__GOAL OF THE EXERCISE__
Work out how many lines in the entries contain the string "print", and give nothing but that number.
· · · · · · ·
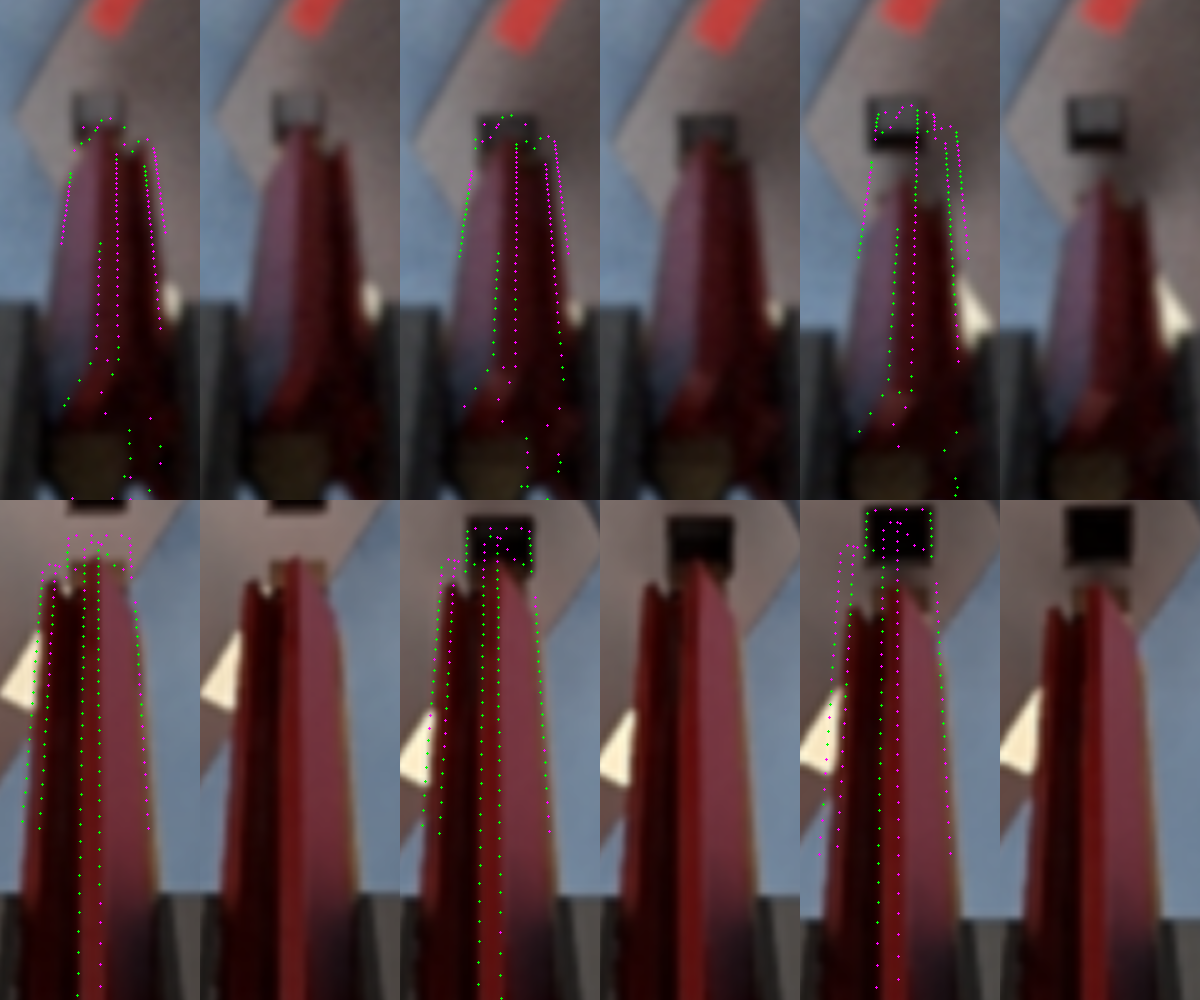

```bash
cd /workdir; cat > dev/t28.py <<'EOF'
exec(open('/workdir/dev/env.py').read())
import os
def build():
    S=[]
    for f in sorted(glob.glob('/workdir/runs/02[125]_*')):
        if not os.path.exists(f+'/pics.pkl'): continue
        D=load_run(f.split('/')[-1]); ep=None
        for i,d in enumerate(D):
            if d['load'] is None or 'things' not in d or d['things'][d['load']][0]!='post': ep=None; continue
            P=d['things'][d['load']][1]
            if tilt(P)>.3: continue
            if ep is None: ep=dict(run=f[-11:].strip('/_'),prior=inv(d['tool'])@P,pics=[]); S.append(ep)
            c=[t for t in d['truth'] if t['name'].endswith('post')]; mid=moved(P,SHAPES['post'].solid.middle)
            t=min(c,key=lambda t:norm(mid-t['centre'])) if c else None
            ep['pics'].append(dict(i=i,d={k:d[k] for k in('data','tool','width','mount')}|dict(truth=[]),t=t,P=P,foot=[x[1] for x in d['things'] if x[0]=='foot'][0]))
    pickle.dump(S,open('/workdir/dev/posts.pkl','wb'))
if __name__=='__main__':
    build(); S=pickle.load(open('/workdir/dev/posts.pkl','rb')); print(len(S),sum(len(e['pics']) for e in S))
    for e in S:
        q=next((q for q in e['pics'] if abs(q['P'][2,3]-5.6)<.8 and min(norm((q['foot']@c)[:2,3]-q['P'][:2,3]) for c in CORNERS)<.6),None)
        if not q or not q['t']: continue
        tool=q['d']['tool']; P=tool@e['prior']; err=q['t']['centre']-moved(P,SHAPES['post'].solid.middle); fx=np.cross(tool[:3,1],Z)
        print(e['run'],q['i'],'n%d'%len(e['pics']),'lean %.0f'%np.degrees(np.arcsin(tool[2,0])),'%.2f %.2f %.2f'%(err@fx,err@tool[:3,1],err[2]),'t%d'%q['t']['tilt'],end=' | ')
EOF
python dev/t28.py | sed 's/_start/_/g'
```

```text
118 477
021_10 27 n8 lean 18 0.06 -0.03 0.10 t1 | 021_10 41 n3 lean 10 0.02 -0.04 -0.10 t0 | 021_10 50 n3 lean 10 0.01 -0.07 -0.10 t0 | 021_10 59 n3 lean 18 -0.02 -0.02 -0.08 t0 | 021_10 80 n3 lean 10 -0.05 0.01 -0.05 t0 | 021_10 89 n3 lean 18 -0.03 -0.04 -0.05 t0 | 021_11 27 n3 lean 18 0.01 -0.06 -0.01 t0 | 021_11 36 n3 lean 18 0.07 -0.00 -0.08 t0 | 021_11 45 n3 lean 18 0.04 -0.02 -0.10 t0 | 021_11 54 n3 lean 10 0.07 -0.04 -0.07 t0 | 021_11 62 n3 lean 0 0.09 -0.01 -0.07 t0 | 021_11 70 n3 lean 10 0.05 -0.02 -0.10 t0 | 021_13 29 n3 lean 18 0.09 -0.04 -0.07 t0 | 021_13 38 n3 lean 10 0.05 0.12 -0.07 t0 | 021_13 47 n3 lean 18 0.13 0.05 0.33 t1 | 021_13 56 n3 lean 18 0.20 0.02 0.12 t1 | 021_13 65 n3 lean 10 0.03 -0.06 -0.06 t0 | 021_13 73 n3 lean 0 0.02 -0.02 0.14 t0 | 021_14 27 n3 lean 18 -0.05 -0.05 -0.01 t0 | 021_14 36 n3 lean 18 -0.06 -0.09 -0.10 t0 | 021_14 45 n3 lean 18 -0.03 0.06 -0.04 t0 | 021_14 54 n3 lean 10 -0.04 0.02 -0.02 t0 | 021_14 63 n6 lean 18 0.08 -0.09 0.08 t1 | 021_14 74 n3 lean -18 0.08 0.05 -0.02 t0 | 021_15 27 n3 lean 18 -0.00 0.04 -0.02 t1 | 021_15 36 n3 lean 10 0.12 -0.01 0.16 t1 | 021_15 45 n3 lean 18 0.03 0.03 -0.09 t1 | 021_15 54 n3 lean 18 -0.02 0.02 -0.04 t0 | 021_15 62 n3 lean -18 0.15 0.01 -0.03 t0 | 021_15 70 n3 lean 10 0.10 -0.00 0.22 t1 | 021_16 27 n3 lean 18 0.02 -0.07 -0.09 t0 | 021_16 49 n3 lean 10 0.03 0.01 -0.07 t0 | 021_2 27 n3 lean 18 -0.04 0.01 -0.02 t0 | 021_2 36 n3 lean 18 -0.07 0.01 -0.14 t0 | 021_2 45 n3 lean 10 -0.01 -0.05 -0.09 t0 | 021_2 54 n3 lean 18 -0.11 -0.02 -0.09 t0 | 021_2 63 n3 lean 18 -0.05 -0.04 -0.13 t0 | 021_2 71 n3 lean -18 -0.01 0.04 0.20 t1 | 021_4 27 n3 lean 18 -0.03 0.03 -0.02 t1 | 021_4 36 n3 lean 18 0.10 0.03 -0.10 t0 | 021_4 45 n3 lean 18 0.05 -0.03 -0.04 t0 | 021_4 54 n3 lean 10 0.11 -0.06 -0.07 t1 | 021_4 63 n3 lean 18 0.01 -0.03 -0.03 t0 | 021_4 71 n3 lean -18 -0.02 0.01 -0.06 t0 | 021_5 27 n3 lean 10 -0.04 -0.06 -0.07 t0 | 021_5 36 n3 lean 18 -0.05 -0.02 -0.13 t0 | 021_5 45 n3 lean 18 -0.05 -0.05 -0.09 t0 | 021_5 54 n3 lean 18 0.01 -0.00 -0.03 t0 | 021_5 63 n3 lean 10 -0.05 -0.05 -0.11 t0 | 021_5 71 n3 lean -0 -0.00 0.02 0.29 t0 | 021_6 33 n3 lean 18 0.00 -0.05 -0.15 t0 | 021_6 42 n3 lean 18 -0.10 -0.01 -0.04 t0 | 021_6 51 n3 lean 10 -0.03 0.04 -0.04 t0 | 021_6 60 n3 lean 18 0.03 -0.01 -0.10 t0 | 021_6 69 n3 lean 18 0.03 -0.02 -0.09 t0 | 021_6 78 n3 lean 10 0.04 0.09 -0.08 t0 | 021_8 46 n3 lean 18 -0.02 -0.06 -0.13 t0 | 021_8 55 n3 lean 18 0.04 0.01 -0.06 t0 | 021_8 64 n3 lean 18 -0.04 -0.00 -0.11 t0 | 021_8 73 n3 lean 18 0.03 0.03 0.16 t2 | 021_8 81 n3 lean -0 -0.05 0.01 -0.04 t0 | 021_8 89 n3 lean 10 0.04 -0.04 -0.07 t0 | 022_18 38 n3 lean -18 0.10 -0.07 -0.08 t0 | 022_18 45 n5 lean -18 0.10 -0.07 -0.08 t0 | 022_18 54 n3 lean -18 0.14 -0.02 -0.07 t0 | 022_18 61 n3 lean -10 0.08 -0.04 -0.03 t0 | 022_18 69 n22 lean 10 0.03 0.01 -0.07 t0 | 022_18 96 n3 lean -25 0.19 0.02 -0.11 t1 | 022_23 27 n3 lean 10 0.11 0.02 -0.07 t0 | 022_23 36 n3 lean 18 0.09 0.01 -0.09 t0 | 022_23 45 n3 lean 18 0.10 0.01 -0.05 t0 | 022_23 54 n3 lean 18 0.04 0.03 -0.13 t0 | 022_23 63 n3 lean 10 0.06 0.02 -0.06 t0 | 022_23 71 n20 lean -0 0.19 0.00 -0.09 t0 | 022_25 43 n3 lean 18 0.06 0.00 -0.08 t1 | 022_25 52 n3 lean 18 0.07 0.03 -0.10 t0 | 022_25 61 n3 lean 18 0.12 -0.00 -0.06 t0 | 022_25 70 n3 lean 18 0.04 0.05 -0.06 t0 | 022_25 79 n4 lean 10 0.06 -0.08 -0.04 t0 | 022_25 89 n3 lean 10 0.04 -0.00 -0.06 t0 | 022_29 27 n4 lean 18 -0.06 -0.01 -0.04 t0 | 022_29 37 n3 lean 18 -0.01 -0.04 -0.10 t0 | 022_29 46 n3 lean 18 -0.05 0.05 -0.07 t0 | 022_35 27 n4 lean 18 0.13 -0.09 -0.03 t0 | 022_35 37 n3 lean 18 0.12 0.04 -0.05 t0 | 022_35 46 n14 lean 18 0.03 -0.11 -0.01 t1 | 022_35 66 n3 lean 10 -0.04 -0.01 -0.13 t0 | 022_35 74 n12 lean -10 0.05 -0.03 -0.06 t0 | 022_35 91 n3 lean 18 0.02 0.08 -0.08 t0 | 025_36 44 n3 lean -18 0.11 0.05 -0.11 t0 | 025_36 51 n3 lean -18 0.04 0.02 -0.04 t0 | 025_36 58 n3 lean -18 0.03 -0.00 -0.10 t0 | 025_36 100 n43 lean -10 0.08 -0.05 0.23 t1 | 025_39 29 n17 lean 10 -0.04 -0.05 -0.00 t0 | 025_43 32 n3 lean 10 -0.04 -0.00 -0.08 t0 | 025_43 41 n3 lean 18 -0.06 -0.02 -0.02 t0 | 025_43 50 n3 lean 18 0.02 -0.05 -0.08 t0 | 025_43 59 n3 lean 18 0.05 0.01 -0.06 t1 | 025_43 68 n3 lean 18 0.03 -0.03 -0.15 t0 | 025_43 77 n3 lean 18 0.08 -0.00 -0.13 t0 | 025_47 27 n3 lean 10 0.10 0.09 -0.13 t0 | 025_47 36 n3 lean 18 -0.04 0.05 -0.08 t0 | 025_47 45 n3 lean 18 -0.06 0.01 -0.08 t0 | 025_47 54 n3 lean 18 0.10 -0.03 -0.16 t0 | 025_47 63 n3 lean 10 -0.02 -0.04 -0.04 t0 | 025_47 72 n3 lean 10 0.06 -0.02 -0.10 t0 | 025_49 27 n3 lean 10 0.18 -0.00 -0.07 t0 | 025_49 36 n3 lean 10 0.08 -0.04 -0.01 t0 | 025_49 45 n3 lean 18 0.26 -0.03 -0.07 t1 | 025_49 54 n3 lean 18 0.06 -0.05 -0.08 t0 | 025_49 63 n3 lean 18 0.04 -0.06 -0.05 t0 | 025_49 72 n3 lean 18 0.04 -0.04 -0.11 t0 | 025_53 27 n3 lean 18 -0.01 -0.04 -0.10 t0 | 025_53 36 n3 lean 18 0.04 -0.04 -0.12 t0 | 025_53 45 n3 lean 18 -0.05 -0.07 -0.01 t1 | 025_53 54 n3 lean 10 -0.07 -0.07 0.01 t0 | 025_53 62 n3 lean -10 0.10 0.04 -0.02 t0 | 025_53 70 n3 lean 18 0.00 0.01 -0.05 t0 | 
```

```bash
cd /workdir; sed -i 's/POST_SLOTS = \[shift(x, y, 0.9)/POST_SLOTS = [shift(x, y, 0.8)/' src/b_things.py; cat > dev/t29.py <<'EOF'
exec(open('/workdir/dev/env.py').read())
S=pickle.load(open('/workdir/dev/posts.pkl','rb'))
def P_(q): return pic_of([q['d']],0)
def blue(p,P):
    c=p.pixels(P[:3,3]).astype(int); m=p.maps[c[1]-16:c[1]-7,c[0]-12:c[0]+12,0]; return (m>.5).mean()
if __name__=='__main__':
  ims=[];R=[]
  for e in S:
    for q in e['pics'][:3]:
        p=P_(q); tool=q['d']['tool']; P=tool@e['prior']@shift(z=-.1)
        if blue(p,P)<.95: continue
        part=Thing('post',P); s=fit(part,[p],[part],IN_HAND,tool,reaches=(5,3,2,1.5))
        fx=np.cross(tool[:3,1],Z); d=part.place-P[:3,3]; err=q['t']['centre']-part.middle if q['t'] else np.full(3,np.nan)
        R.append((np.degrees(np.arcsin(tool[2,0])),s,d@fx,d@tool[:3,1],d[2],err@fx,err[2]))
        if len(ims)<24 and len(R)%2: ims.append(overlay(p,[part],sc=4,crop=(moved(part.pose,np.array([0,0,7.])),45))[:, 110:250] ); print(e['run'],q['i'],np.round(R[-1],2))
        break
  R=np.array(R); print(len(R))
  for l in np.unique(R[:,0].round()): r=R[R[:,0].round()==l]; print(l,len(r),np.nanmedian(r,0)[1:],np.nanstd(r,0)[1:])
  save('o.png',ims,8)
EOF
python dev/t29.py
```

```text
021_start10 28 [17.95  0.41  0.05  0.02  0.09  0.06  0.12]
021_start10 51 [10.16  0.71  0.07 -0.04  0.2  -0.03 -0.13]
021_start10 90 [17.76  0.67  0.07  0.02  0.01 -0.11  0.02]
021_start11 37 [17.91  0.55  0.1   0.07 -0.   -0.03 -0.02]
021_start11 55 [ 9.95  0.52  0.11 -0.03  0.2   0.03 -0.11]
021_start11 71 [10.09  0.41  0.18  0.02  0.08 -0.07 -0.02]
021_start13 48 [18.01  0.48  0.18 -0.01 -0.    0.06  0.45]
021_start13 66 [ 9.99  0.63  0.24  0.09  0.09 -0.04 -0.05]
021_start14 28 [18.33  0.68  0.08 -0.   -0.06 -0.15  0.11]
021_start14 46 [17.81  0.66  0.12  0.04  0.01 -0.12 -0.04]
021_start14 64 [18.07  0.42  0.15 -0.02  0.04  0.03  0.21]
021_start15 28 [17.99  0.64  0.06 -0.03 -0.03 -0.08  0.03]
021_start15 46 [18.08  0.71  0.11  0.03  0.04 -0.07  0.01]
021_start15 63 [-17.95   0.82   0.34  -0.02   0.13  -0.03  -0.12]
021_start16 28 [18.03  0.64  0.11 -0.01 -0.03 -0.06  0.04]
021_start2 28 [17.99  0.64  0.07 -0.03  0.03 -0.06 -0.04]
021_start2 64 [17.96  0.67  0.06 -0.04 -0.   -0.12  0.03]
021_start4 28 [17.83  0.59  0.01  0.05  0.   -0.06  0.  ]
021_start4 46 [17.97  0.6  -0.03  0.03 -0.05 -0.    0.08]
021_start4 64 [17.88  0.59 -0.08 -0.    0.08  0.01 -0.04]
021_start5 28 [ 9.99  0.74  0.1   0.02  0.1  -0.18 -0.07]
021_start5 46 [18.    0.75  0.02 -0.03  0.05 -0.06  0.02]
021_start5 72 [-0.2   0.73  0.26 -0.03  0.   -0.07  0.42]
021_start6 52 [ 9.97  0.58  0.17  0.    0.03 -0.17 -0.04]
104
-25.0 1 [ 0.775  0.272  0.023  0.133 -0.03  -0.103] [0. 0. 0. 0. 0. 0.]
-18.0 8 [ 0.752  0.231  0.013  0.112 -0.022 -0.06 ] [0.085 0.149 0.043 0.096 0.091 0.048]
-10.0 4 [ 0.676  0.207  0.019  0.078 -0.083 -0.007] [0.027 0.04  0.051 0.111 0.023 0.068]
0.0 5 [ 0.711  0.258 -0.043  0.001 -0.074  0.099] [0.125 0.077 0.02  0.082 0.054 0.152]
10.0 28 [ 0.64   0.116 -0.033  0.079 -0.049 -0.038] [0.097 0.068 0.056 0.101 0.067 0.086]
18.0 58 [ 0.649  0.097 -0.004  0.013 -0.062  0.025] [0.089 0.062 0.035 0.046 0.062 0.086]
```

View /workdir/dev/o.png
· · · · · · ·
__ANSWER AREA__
5